If you're into dividends, there's certainly no shortage of big dividend yields right now. Although the average dividend-paying stock's yield has been driven lower by similarly low interest rates, a handful of equities like Southern Copper (SCCO -0.37%), BHP Group Limited (BHP 0.92%), and Brazil's Petroleo Brasileiro S.A. (PBR -0.88%) (PBR.A -0.93%) -- you know it better as just Petrobras -- aren't in the same boat. These three stocks are sporting yields on the order of 6.3%, 10.3%, and 27%, respectively. That's impressive for any environment!

Before plowing into any or all of these names just for their rich payouts, though, take a step back and look at the bigger picture. Not all is as it seems on the surface.

An investor thinking about his portfolio while staring at a laptop.

Image source: Getty Images.

These yields may be too good to last

It's easy for investors of all experience levels to fall into the trap of big yields without fully understanding what's behind the numbers.

Take Southern Copper as an example. It dished out $3.20 worth of per-share dividend in calendar 2021, more than doubling 2020's $1.50 per-share payout. Before you chalk up the big swing as a rebound from the pandemic-prompted headwind, though, know that 2019's payments of $2.04 per share look more like 2020's payouts than 2021's. The huge payout bump largely reflects the doubling of the price of copper itself between the middle of 2020 and now. Indeed, copper prices reached record levels just last month, and this company's started out the current year at the same brisk pace of quarterly dividend payments at which it ended last year.

There's the rub, however. As exciting as the prospect of continued, well-funded payouts is, it's uncertain Southern Copper will be able to safely keep making such payments. As of late last year and early this year, many major analytical outfits were calling for a contraction in copper prices in 2022 and only modest long-term price growth after that.

Most investors don't fully see the risk yet, although the 7% slide in copper prices just since mid-April -- against a backdrop of rampant inflation and rising interest rates -- may be just enough to remind them commodity prices will struggle to persist at their recently lofty levels.

This dynamic also works against oil company Petrobras, of course.

Crude's run-up from as low as $20 per barrel in March of 2020 to more than $100 last month has proven a windfall for the energy industry, and Petroleo Brasileiro has been no exception. Last year's revenue was 56% better than 2020's top line, driving a nearly identical improvement in EBITDA. Petrobras hasn't been stingy in terms of sharing its newfound wealth, either. The company paid out $2.04 per share over the course of the last year, after paying practically nothing between 2018 and the end of 2020.

A big chunk of last year's payout, however, is classified as a special dividend that was rooted in the company's unexpected profitability. If oil prices don't persist, the dividend as we know it won't either.

Australia's metals and coal mining outfit BHP is in the same situation. The stock's payment of $1.50 per share for the first half of fiscal 2021 (ending in June) is record-breaking, but it also consumed 78% of the company's operating profits of $14.8 billion. While iron ore prices are still well above where they were prior to the pandemic, we've seen extreme volatility on this front following its 170% price increase between 2020's low and 2021's high. Fitch suggests that iron ore prices should start to slide next year, en route to being cut in half of today's by 2031.
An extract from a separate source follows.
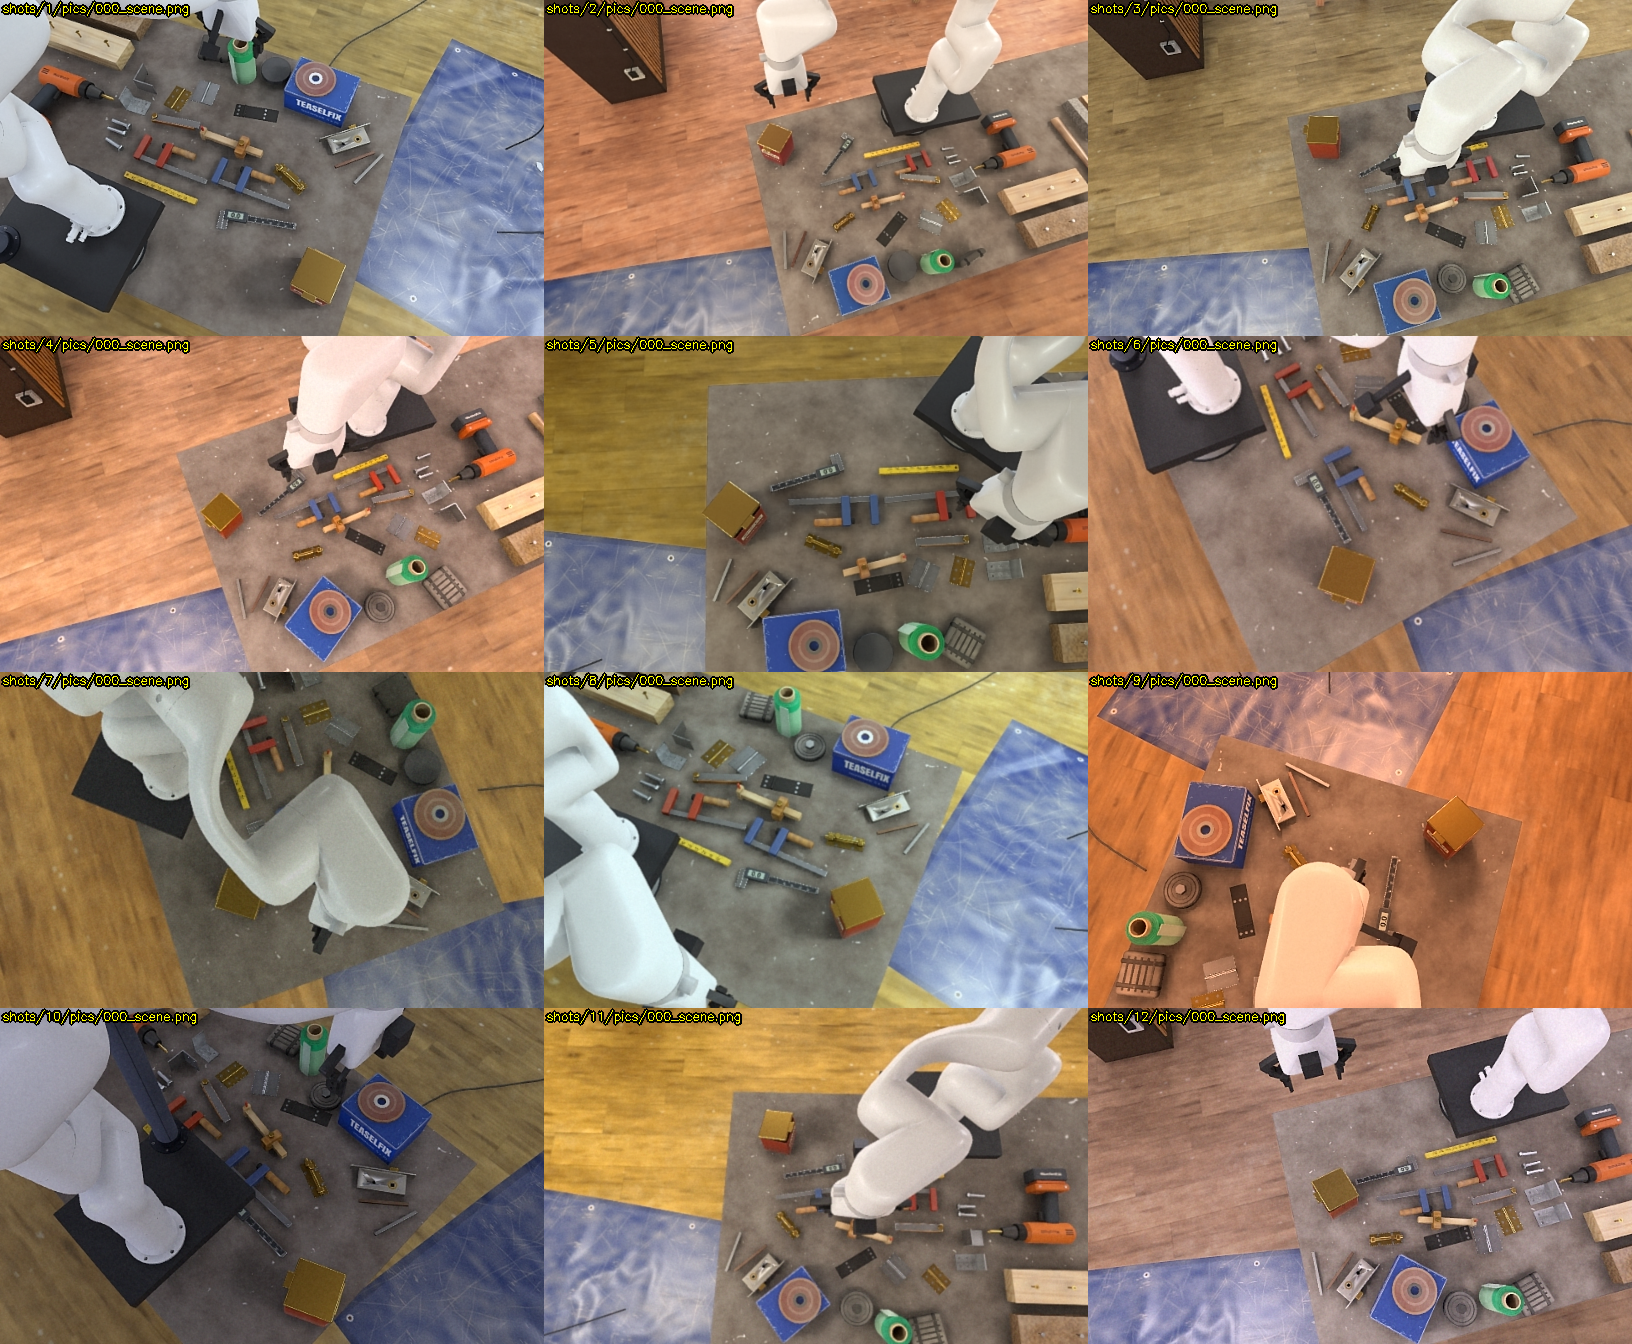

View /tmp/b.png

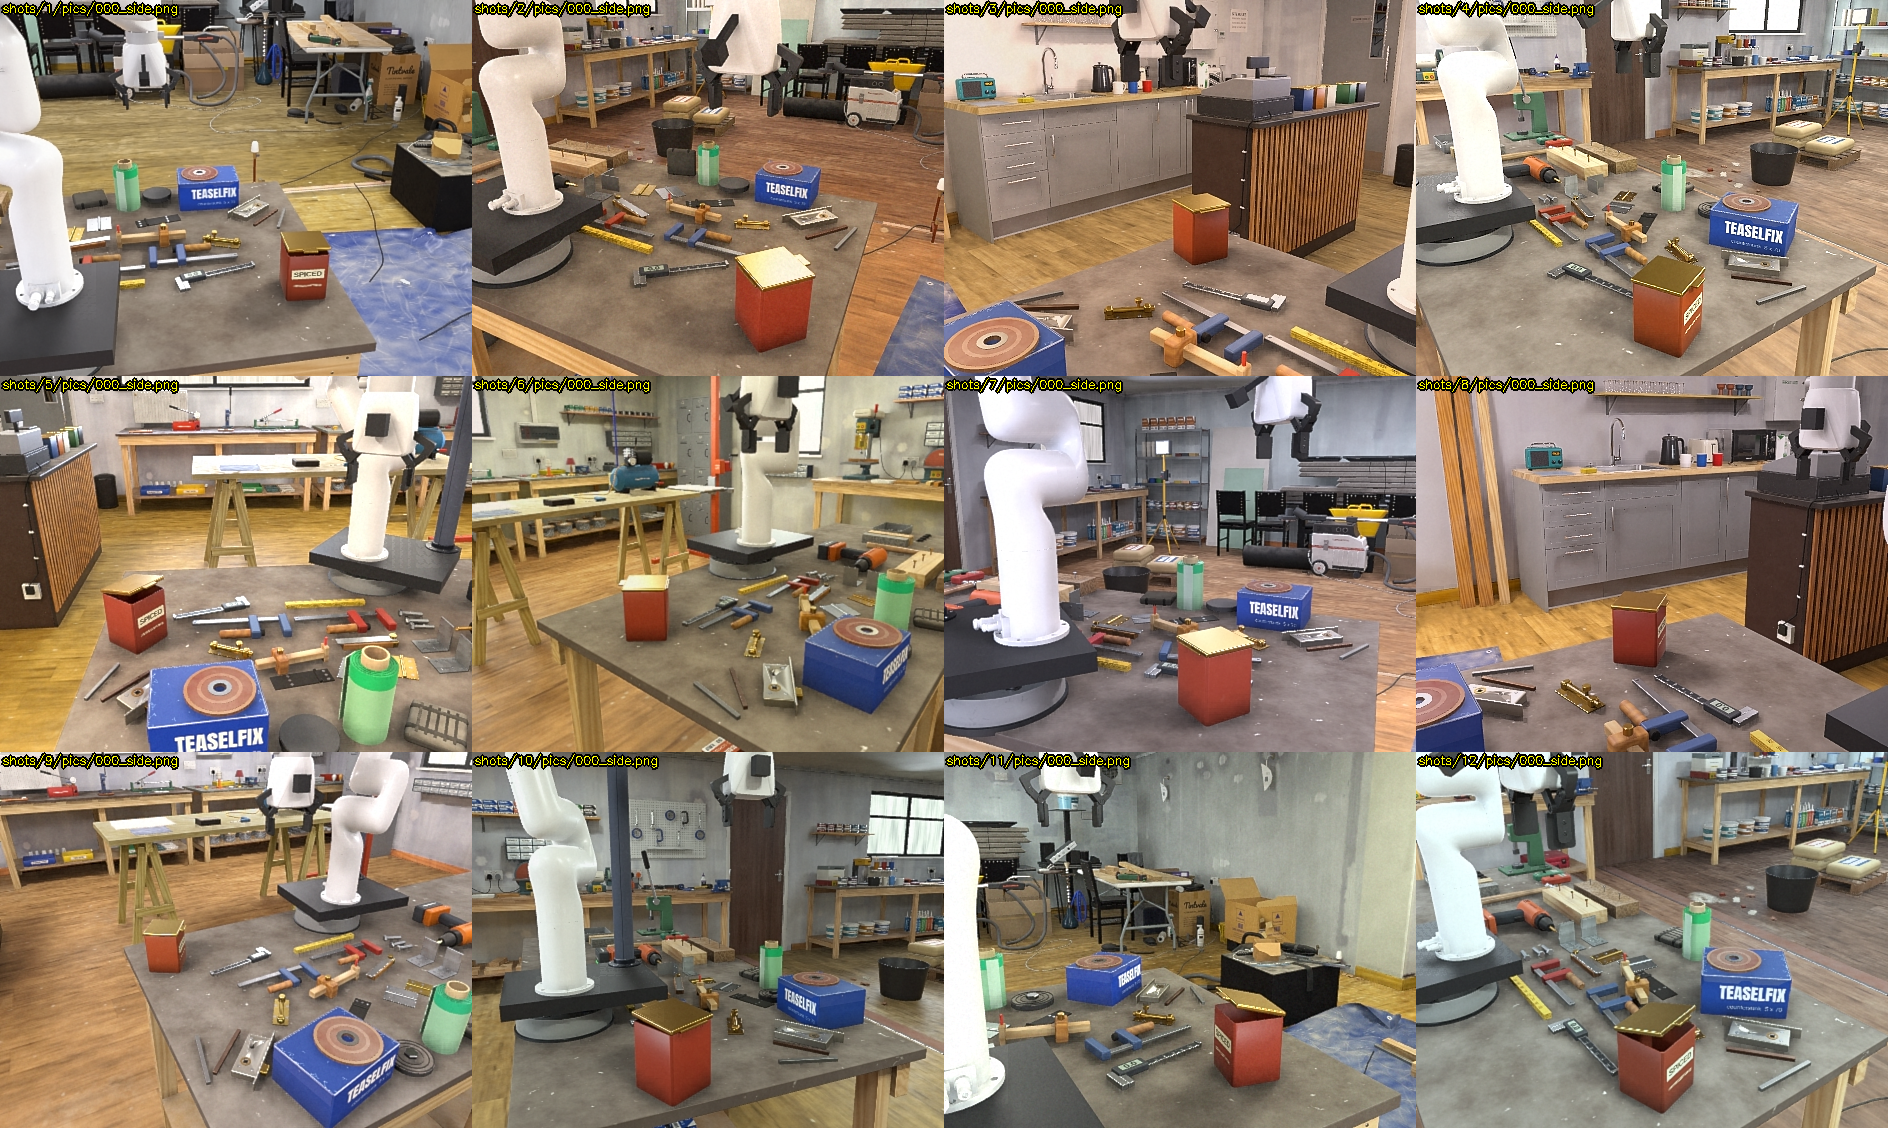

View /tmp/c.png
Coal, copper, potash, and other minerals BHP digs up are facing similarly lackluster futures.

Count on the never-ending cycle

It's a complicated matter to be sure. But that's the point -- this is the never-ending cycle within this sector.

See, unlike investing in most other dividend stocks, holding a dividend-paying commodity miner is as much a bet on the price of the commodity itself as it is on how well that company is managed. Indeed, it's entirely plausible a metal miner or oil driller could do everything right and still suffer due to an uncontrollable and unforeseeable pricing headwind. It's a nuance completely unique to the materials sector.

That bears repeating: This is a nuance completely unique to the basic materials sector ... at least in the degree to which it affects performance. No investor can afford to ignore it.

Sure, these yields may be big despite all three of these stocks' strong performances of late. Not even a resurgence of the pandemic or Russia's invasion of Ukraine took a major toll on these seemingly vulnerable tickers.

All of this strength, however, appears rooted in the errant assumption that the aforementioned commodities will hold their current value. That's just not how these businesses work. Within the materials arena, nothing invites more competition -- or encourages the uptake of alternatives -- like persistently high prices, which of course has the effect of undermining those prices.

Of course, there will come a time when this pendulum swings back in the other direction.